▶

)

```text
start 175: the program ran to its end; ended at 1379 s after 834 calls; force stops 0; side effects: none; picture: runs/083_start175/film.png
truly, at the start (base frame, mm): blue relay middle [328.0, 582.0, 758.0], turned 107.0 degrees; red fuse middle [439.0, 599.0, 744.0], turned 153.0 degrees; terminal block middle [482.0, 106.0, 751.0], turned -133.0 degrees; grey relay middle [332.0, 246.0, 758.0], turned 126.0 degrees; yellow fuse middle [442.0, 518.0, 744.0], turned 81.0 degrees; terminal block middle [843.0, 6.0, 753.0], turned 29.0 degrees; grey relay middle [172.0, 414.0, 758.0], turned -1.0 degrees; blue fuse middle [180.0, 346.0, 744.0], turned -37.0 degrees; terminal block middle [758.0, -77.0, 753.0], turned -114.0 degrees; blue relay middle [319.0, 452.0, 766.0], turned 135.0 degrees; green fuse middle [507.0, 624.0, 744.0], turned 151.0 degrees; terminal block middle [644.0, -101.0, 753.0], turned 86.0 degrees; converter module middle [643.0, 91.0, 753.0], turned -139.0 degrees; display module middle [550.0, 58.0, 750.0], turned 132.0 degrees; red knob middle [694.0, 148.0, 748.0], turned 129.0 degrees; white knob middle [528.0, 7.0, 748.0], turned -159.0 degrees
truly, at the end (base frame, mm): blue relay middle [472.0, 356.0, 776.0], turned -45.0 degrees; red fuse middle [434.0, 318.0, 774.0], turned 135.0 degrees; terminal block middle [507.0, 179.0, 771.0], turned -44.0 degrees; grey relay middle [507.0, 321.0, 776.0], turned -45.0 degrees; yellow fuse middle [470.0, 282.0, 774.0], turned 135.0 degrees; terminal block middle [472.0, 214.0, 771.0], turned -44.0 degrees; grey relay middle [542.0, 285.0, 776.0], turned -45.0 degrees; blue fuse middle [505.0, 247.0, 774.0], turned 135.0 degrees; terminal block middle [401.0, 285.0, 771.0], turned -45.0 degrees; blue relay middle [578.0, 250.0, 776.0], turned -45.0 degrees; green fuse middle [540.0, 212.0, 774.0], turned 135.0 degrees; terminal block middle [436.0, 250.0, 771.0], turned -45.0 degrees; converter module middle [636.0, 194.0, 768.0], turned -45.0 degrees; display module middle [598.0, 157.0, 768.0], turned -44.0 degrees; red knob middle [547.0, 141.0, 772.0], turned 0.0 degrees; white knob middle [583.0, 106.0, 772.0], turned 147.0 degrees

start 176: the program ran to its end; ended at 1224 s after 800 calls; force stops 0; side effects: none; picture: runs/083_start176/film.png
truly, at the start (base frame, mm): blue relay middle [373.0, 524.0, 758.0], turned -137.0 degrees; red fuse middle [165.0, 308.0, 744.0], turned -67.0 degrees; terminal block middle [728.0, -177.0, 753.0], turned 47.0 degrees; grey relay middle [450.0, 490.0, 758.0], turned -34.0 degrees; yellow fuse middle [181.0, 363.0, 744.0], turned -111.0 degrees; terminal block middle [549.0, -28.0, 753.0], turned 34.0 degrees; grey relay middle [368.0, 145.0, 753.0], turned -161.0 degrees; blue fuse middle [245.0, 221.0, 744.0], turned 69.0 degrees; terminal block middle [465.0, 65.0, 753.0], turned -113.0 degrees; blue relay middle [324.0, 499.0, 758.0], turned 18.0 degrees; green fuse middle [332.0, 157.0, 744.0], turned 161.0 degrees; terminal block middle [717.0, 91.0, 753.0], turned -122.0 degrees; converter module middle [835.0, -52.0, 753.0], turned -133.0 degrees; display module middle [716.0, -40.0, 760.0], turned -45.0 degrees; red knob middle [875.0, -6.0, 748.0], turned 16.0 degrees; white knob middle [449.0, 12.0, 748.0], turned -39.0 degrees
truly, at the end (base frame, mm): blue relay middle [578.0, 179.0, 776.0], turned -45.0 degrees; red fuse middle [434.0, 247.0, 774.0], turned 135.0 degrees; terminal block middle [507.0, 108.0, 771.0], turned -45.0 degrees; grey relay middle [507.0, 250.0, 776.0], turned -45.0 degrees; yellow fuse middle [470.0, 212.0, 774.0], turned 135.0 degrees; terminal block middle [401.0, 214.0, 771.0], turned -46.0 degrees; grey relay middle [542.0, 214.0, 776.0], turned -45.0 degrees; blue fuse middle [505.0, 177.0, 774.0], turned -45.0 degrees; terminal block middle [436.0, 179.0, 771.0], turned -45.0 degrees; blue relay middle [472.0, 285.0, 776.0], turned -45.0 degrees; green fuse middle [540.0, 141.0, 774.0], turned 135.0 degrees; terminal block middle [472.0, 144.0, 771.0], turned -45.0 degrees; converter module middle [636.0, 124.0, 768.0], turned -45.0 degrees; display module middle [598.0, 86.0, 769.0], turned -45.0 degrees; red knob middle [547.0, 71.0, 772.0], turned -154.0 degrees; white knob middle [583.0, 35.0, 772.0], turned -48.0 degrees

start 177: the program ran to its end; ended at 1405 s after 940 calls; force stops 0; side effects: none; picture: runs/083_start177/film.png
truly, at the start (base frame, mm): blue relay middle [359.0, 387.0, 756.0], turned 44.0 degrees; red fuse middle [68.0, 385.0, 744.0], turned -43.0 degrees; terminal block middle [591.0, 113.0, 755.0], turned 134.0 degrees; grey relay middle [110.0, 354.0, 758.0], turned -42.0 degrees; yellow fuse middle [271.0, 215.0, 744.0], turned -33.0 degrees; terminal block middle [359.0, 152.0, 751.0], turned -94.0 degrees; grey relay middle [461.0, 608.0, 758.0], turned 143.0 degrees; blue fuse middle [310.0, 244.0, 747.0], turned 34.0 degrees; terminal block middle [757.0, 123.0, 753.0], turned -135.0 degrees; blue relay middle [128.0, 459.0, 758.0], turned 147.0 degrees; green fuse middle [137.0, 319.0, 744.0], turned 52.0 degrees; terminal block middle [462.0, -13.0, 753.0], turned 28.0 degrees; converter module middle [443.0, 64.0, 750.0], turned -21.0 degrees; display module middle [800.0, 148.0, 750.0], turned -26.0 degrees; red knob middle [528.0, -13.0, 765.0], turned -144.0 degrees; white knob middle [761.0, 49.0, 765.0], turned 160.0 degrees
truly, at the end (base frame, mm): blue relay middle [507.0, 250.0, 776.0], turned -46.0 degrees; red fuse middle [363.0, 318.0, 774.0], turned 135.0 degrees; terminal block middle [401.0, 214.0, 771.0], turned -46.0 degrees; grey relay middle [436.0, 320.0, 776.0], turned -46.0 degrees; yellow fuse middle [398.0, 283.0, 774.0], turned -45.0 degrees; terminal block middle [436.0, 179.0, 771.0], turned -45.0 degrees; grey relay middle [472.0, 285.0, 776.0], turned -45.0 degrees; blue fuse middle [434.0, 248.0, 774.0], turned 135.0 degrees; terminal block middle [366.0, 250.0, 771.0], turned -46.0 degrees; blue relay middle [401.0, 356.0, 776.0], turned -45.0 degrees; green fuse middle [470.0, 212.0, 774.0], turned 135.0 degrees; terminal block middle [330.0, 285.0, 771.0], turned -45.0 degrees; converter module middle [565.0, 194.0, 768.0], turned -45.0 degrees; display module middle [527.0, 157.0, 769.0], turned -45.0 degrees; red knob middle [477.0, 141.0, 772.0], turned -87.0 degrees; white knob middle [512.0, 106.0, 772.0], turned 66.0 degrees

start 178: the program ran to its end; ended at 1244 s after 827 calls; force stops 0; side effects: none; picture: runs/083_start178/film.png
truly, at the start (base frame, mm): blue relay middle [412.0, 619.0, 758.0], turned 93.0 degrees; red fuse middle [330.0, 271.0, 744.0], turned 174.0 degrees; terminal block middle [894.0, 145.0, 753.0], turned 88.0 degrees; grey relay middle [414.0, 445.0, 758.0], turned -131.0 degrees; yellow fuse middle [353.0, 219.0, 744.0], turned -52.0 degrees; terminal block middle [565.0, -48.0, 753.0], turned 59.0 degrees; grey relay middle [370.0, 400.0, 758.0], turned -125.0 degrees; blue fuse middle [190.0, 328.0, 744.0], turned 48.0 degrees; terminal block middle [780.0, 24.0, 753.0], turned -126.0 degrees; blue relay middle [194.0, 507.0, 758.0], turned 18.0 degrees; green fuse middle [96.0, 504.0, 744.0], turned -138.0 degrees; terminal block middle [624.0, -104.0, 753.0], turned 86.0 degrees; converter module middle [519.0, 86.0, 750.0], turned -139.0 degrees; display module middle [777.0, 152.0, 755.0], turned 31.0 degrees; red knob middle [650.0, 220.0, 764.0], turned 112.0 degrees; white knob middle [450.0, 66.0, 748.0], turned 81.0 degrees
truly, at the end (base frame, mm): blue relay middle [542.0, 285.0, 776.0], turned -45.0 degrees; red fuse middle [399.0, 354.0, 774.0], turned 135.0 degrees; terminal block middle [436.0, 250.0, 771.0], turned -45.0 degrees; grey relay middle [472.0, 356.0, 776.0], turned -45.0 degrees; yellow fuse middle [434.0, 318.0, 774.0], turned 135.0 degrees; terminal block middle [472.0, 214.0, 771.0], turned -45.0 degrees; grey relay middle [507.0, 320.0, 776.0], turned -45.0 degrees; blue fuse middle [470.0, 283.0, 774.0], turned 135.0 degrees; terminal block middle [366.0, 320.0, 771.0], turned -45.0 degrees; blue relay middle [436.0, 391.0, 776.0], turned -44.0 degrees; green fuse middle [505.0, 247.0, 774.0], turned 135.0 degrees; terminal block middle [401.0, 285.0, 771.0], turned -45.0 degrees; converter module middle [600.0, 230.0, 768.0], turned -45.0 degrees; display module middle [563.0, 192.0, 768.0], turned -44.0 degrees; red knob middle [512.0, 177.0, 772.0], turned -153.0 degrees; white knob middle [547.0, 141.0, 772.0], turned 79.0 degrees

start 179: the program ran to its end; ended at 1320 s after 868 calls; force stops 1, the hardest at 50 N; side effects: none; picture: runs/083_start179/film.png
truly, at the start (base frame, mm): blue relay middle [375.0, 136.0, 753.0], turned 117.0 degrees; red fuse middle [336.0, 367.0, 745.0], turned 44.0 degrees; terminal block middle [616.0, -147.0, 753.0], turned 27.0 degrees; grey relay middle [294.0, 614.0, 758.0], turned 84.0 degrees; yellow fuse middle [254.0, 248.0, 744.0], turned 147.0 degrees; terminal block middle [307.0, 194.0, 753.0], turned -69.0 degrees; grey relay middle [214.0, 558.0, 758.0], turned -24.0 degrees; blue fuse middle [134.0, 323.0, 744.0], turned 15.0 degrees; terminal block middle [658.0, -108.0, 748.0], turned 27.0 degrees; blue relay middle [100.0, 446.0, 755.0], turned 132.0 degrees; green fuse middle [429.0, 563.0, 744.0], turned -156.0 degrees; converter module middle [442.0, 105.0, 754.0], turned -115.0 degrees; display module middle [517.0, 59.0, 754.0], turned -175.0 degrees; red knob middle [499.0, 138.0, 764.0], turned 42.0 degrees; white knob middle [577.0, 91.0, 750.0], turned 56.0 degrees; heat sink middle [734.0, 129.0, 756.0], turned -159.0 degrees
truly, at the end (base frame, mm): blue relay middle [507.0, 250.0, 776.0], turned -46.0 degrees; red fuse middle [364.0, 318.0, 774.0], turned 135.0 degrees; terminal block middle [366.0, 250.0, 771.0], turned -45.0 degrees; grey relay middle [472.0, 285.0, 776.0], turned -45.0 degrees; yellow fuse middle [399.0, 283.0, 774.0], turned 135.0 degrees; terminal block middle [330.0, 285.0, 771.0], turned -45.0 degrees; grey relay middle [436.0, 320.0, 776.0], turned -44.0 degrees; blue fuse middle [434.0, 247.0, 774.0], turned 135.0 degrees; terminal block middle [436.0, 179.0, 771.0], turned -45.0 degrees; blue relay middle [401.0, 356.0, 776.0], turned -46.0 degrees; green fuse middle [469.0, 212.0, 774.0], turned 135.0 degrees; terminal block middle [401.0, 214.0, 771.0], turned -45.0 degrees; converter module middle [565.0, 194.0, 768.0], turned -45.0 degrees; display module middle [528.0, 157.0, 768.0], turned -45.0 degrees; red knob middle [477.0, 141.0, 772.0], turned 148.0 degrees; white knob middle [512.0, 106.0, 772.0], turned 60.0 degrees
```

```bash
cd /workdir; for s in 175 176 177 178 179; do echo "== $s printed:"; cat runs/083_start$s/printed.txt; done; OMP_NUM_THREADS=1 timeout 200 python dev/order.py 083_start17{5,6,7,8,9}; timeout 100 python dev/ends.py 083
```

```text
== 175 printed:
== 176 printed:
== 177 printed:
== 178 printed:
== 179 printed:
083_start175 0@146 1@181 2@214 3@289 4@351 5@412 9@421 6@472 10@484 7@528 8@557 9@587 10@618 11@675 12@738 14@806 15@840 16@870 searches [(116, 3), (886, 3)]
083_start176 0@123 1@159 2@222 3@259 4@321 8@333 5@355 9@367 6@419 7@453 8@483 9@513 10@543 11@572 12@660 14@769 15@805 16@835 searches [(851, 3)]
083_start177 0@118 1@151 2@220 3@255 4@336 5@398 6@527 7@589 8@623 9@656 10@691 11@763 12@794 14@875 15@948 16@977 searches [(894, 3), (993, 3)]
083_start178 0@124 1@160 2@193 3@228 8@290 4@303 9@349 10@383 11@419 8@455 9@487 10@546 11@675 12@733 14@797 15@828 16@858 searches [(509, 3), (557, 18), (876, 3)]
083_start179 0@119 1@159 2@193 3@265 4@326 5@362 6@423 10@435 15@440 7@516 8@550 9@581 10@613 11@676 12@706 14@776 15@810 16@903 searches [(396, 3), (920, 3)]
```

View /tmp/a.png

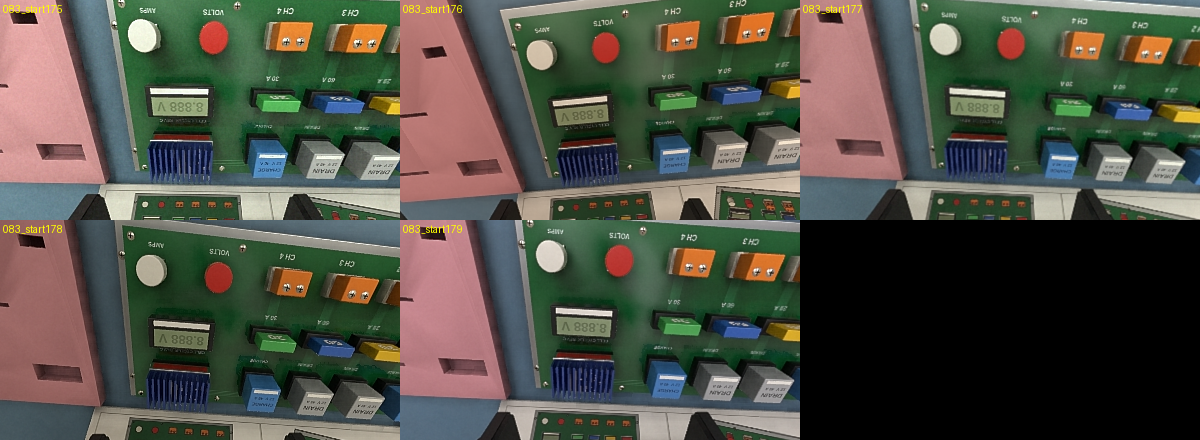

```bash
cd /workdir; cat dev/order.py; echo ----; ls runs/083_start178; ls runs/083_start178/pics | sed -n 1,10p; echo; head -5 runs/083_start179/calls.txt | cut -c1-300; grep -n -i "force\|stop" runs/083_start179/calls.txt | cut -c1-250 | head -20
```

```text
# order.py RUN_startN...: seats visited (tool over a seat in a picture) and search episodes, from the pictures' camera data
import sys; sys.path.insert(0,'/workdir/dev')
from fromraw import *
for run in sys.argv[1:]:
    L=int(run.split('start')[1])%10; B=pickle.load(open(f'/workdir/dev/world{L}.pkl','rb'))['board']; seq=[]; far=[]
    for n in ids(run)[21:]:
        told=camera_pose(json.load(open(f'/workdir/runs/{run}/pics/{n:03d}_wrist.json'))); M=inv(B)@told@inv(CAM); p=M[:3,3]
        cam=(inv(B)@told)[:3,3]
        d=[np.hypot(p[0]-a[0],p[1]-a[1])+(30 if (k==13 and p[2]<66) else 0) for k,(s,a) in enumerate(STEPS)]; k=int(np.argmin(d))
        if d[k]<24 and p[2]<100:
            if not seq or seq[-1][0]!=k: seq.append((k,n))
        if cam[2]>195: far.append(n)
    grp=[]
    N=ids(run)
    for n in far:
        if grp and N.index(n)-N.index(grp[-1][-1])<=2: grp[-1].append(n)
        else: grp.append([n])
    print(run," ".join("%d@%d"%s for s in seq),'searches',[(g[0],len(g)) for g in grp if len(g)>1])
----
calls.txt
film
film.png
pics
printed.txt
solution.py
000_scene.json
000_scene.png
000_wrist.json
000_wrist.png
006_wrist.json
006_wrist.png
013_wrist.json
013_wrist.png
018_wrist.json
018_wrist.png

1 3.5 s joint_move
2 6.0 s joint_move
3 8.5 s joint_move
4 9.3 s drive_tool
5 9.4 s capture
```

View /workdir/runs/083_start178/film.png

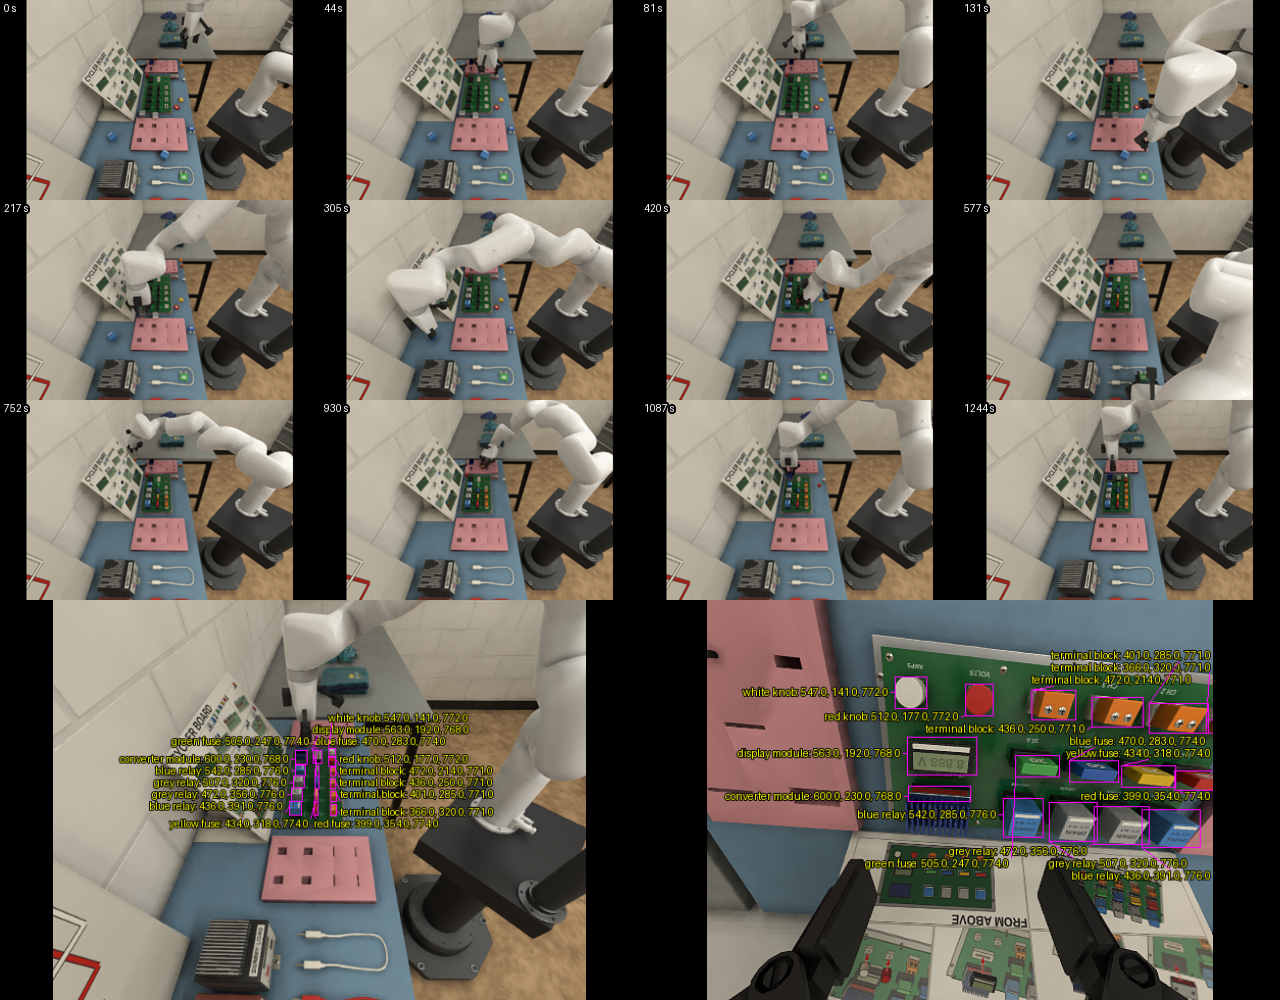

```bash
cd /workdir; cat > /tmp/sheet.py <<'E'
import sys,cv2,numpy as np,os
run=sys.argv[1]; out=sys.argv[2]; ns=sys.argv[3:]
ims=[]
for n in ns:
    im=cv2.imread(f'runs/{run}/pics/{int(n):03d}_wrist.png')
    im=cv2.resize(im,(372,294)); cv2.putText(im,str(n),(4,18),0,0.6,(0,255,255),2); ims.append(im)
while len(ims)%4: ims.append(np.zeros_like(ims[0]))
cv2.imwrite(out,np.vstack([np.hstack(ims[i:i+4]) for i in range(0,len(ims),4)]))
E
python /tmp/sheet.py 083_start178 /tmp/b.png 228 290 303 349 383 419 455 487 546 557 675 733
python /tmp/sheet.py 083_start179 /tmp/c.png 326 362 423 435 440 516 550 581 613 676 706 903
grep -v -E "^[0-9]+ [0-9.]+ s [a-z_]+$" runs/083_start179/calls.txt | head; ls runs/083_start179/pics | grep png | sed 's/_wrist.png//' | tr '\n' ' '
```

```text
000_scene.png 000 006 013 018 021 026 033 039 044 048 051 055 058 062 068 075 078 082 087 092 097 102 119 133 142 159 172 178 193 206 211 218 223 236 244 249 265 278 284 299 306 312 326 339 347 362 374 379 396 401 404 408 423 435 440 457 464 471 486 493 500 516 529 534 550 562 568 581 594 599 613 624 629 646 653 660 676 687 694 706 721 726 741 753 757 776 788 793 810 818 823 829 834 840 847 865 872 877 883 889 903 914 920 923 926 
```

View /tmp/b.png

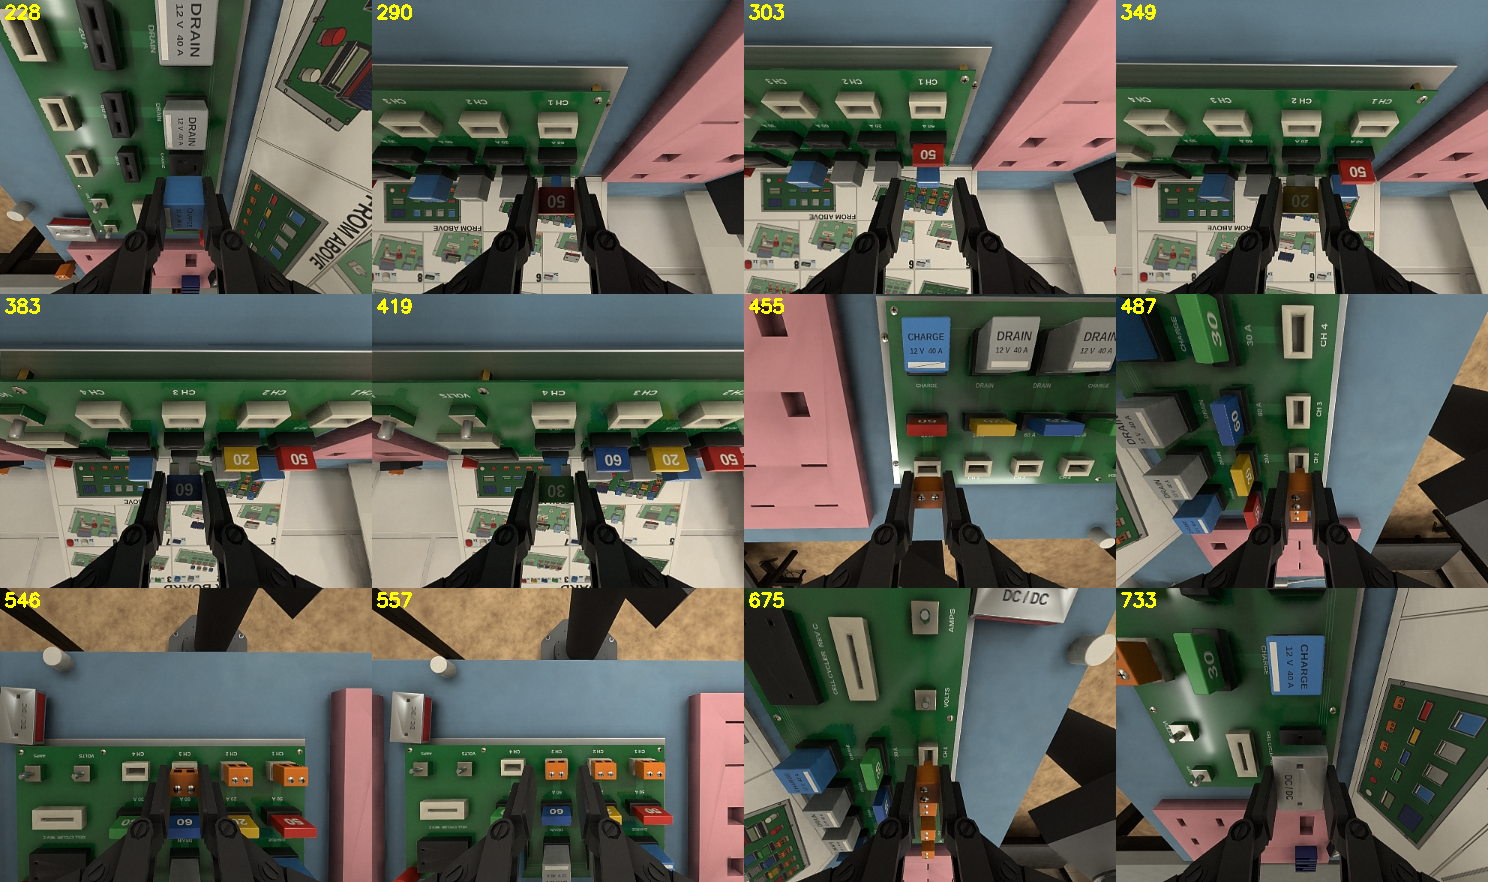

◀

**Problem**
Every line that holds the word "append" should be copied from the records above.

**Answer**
            if not seq or seq[-1][0]!=k: seq.append((k,n))
        if cam[2]>195: far.append(n)
        if grp and N.index(n)-N.index(grp[-1][-1])<=2: grp[-1].append(n)
        else: grp.append([n])
    im=cv2.resize(im,(372,294)); cv2.putText(im,str(n),(4,18),0,0.6,(0,255,255),2); ims.append(im)
while len(ims)%4: ims.append(np.zeros_like(ims[0]))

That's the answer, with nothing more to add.